Relating wife-ing back to OP, fellas currently of age tell me the kind of woman us older fellas are thinking of doesn't exist anymore in great numbers. Where we are thinking of several old flames passed over who we could have ended up at about the same place with, younger men have fewer and need to wise up quicker.

If you know the goal, starting sooner saves in the long run because costs most probably increase. And, of course, we know values and earning ability increase along with costs. Here's the example. I have an uncle who dropped out of school, built a business as a lay engineer and raised several children. He did all the things this site is about and is living out his days in a large house on large acreage. When he found several of his nephews talking girls and marriage, he told us all he had two dollars in his wallet the day his oldest was born and wasn't real sure where his next dollar would come from.

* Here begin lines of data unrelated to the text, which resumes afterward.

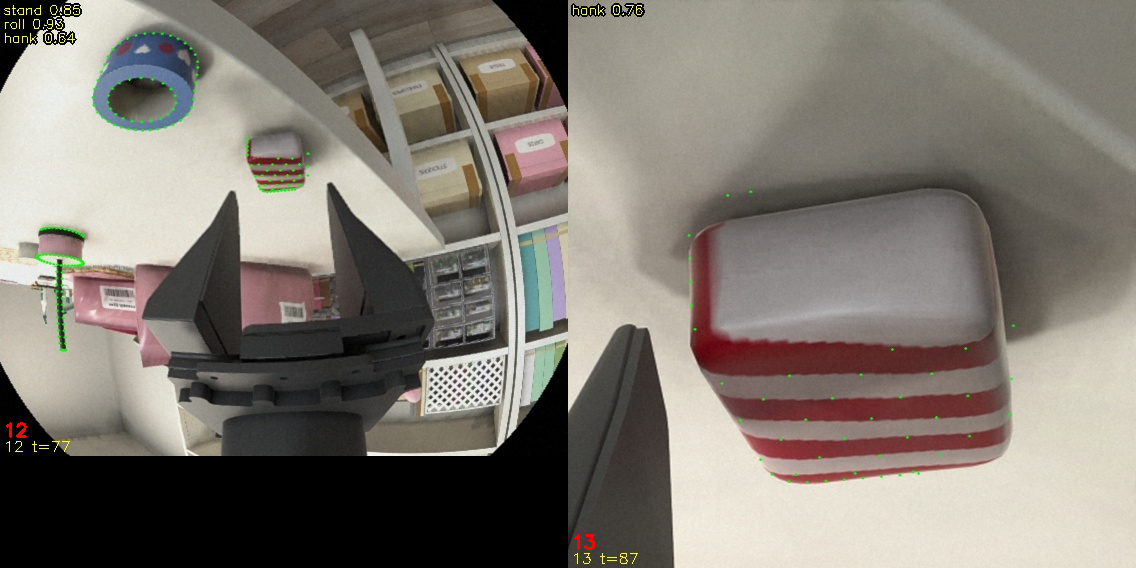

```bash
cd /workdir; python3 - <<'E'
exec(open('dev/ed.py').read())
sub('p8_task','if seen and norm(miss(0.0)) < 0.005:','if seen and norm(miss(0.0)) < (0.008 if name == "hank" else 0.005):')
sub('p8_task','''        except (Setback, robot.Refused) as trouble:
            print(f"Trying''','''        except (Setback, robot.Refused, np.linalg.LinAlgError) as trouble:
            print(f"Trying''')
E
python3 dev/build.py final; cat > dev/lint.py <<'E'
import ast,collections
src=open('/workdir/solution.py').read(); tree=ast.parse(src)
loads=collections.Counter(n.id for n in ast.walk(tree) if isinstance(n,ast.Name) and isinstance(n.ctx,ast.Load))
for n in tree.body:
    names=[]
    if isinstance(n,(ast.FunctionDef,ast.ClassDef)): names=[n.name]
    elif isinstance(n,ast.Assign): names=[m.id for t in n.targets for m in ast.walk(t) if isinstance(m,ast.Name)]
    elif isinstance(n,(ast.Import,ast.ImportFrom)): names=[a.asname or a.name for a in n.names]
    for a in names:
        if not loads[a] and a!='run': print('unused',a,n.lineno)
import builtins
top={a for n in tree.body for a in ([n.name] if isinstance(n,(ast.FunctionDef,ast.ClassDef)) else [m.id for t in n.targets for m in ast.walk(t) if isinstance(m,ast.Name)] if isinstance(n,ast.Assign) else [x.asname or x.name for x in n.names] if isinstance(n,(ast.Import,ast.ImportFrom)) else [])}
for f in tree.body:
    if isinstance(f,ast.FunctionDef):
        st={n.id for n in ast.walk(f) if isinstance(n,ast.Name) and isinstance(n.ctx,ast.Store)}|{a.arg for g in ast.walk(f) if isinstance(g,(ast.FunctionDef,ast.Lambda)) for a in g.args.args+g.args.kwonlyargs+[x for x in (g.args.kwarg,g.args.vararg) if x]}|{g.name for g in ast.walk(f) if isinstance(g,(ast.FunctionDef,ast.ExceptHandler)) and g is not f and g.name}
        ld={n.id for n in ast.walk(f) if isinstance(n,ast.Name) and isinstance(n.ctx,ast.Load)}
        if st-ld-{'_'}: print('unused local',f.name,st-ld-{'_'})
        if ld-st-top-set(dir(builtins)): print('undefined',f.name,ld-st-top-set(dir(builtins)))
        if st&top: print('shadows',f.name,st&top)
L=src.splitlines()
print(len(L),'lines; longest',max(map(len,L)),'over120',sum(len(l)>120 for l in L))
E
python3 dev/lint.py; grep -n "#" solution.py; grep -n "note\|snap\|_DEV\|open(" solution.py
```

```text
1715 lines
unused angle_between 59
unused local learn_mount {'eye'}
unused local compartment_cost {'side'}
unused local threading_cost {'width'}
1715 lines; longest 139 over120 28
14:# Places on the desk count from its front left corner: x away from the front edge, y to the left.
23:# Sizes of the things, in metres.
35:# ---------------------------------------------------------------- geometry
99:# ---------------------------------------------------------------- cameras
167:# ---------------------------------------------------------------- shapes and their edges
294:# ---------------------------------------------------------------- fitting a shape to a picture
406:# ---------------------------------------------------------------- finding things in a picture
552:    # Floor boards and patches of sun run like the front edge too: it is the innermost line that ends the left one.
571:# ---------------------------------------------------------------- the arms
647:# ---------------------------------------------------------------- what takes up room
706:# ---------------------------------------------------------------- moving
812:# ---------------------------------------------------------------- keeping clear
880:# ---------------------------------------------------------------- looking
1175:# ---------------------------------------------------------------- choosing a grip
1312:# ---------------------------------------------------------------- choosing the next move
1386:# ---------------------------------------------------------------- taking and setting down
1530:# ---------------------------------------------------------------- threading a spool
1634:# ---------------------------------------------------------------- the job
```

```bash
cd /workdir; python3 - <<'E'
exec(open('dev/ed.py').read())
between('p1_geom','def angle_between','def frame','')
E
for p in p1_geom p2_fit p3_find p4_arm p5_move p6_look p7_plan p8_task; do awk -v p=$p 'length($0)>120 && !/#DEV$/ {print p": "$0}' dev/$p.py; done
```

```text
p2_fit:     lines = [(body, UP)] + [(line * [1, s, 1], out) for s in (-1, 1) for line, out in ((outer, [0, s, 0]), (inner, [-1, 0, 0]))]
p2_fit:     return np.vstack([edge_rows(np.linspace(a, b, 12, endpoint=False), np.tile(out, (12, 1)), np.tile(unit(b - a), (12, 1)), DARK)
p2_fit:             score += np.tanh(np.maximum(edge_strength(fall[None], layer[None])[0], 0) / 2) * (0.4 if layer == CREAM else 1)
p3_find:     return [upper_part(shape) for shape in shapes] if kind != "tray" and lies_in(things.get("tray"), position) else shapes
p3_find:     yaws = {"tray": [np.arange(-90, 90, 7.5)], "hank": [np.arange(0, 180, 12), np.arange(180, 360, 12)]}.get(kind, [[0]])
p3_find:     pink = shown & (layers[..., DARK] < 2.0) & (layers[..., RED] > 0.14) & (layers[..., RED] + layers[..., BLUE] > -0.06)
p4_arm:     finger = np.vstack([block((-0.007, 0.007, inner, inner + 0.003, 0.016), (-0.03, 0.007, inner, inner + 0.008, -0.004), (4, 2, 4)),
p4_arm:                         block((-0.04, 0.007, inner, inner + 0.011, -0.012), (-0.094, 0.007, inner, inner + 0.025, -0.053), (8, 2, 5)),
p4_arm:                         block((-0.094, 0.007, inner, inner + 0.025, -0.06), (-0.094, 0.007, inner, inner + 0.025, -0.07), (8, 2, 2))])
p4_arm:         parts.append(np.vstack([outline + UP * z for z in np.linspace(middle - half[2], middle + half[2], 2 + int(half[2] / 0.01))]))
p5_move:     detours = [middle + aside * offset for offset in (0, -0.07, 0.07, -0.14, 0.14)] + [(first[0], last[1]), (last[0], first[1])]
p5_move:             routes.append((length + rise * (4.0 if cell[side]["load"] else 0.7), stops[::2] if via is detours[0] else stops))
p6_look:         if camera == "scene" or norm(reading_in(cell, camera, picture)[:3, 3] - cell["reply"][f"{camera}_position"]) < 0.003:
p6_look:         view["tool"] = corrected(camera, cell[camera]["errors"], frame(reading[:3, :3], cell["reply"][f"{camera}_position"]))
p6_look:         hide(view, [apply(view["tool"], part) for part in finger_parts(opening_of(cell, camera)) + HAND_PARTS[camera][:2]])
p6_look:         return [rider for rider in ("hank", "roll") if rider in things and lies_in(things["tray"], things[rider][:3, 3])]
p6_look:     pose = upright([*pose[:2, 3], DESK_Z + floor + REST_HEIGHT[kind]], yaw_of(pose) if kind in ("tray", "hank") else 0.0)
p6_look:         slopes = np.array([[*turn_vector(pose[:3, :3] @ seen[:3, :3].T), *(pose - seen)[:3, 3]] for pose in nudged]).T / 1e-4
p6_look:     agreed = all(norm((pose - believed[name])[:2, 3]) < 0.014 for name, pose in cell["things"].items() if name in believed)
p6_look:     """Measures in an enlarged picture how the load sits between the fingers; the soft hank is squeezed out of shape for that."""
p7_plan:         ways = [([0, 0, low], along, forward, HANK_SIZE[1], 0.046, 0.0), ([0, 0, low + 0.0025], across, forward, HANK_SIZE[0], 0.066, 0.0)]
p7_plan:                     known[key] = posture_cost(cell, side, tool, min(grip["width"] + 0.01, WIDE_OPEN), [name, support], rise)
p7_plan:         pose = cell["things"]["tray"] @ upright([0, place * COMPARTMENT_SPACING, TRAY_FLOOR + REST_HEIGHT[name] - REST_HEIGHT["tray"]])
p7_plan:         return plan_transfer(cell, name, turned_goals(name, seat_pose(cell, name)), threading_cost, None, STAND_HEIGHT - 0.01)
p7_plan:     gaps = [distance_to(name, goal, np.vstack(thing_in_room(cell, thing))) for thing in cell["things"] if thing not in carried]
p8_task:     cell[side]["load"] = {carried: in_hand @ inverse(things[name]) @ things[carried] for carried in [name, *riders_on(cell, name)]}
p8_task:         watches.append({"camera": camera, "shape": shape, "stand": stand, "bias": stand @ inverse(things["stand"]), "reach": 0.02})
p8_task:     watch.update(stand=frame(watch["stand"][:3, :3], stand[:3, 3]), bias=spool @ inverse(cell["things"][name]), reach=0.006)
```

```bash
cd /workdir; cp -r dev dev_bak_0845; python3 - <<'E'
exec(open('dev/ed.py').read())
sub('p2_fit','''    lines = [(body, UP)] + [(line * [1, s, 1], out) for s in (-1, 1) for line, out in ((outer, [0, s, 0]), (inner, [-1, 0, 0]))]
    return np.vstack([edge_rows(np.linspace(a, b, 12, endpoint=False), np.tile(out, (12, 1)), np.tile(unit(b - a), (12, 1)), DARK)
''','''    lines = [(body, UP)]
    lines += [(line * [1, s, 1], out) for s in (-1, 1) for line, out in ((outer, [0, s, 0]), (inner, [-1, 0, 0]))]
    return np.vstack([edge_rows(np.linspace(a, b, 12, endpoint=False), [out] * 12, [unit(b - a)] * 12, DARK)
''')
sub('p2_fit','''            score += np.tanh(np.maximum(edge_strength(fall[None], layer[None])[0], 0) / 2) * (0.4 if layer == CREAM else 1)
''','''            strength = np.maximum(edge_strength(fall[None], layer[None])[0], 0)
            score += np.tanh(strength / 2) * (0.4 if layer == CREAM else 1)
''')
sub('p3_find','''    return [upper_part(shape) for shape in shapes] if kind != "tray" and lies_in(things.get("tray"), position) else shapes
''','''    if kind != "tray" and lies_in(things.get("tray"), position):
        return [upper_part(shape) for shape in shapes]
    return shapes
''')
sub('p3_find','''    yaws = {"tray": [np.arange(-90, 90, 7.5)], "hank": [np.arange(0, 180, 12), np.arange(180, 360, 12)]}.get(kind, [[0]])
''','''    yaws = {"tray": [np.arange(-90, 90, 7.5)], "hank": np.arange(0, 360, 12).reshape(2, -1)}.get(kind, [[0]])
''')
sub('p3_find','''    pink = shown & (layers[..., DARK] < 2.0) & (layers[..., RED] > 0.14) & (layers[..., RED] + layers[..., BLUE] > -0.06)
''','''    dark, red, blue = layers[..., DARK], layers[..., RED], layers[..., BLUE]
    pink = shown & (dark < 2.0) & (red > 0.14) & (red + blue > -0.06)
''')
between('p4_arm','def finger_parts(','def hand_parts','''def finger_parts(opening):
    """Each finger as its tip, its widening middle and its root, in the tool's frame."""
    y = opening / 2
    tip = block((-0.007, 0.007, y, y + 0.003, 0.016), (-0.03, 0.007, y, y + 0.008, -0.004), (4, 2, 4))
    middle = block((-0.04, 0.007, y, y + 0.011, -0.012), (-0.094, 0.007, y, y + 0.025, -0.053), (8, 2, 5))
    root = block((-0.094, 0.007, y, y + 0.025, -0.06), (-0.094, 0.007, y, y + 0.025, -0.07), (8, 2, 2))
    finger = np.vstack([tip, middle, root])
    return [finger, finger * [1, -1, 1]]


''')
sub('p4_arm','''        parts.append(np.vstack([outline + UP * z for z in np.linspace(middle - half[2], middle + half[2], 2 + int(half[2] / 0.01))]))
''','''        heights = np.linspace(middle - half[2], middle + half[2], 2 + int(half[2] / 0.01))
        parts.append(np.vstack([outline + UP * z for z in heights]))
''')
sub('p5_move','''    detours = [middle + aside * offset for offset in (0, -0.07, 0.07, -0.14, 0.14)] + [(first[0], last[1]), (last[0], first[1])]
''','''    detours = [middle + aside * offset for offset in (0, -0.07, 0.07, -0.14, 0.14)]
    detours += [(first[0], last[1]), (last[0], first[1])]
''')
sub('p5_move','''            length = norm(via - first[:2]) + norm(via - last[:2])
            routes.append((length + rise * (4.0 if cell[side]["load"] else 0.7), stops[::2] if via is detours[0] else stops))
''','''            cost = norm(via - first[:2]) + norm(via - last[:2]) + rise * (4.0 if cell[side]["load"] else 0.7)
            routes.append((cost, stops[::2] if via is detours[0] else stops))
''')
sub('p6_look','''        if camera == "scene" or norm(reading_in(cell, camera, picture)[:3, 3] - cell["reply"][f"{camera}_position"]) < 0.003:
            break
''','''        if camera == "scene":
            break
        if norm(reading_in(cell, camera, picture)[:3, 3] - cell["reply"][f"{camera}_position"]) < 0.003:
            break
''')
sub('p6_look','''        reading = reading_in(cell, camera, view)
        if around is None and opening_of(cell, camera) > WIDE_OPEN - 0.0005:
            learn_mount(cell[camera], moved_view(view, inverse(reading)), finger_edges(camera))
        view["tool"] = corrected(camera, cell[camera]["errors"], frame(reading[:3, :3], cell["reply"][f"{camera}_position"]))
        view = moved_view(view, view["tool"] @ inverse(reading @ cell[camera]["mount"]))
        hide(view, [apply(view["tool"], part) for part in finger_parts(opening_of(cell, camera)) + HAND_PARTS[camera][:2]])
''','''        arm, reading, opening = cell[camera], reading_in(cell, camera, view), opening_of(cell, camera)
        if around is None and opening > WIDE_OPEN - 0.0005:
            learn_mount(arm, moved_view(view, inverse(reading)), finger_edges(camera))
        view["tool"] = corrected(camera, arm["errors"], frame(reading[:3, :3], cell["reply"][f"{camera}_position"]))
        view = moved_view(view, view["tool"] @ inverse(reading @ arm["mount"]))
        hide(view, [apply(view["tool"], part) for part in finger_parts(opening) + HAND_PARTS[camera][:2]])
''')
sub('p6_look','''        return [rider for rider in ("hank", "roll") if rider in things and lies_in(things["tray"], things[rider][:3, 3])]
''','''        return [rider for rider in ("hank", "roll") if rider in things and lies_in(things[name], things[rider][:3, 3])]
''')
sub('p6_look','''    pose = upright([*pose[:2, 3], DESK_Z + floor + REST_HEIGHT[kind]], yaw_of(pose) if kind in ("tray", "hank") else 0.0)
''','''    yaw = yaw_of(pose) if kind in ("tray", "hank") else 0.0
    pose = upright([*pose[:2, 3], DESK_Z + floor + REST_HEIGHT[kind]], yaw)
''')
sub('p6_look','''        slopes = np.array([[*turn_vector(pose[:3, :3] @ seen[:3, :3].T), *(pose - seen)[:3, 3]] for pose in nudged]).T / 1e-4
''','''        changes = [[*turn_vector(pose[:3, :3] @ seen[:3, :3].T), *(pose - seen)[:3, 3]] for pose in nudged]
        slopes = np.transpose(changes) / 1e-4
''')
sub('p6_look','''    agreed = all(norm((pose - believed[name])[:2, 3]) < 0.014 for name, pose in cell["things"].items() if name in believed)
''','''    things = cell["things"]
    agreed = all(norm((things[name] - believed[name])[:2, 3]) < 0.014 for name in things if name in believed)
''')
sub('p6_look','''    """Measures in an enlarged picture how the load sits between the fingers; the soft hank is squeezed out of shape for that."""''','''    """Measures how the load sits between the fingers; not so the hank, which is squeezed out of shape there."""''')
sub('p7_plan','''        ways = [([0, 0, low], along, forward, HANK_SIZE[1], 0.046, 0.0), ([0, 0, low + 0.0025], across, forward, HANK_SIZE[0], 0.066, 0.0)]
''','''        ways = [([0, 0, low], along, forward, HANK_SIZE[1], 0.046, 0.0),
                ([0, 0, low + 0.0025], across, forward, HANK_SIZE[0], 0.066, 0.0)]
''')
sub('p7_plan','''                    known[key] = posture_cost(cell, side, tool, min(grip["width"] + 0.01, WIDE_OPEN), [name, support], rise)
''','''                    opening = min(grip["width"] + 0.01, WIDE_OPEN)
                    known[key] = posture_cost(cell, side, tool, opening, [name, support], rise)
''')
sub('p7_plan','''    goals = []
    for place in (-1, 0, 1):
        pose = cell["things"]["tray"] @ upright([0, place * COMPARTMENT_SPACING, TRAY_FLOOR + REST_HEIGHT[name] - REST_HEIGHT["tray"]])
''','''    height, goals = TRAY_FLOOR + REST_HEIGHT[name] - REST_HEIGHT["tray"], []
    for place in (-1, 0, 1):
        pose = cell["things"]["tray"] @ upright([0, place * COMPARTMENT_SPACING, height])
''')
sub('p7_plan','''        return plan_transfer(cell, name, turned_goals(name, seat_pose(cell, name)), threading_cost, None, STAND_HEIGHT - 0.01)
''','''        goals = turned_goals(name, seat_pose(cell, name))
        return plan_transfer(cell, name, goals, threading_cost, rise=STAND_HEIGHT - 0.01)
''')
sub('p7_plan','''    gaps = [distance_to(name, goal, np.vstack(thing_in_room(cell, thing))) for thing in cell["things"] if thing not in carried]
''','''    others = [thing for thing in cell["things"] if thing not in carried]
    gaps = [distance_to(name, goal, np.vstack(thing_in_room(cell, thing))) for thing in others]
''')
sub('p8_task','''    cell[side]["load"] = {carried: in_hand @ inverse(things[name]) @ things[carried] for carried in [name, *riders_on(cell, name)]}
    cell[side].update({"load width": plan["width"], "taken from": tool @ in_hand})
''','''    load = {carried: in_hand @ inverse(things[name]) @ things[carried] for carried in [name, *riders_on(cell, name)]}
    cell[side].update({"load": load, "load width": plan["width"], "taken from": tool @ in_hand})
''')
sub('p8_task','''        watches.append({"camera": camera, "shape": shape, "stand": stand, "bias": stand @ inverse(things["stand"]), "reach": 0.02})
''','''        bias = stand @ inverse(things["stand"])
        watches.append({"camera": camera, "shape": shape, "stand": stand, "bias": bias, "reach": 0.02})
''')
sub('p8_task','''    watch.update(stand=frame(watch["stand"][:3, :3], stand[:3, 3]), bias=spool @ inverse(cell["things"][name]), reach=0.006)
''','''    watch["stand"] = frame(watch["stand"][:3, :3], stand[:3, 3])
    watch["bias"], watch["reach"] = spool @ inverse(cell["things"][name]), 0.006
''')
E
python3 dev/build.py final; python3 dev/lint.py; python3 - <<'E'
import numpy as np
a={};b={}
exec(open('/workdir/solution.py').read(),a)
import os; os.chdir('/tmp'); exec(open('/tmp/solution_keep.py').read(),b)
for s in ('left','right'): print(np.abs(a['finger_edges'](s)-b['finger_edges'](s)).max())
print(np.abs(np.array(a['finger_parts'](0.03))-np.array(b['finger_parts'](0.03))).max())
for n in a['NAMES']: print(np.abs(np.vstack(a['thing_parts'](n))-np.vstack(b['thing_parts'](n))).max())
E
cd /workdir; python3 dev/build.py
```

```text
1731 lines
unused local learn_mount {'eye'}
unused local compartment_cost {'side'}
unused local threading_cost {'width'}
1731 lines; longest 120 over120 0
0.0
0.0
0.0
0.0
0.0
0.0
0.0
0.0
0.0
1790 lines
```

The jobs he had lined up hadn't called back just yet.

Another story he tells, only part of because my aunt likes to finish it, is how he found a wife. There was a girl he really had it bad for. They liked each other but it was an all-day walk across a swamp to get to her house. They only saw each other at church on Sundays. She was about the prettiest girl around, but there was another gal he could get to by a shortcut. He could see her several times a week. Guess who he married first change he got. The story is funny to us because there must be something in the water around that swamp that makes all the girls easy on the eyes. They still live in about the same area. It's pretty cheap there, but they traveled to places it's not. I have also found it best to live closest to the things you do the most, rather than the places you daydream about the most.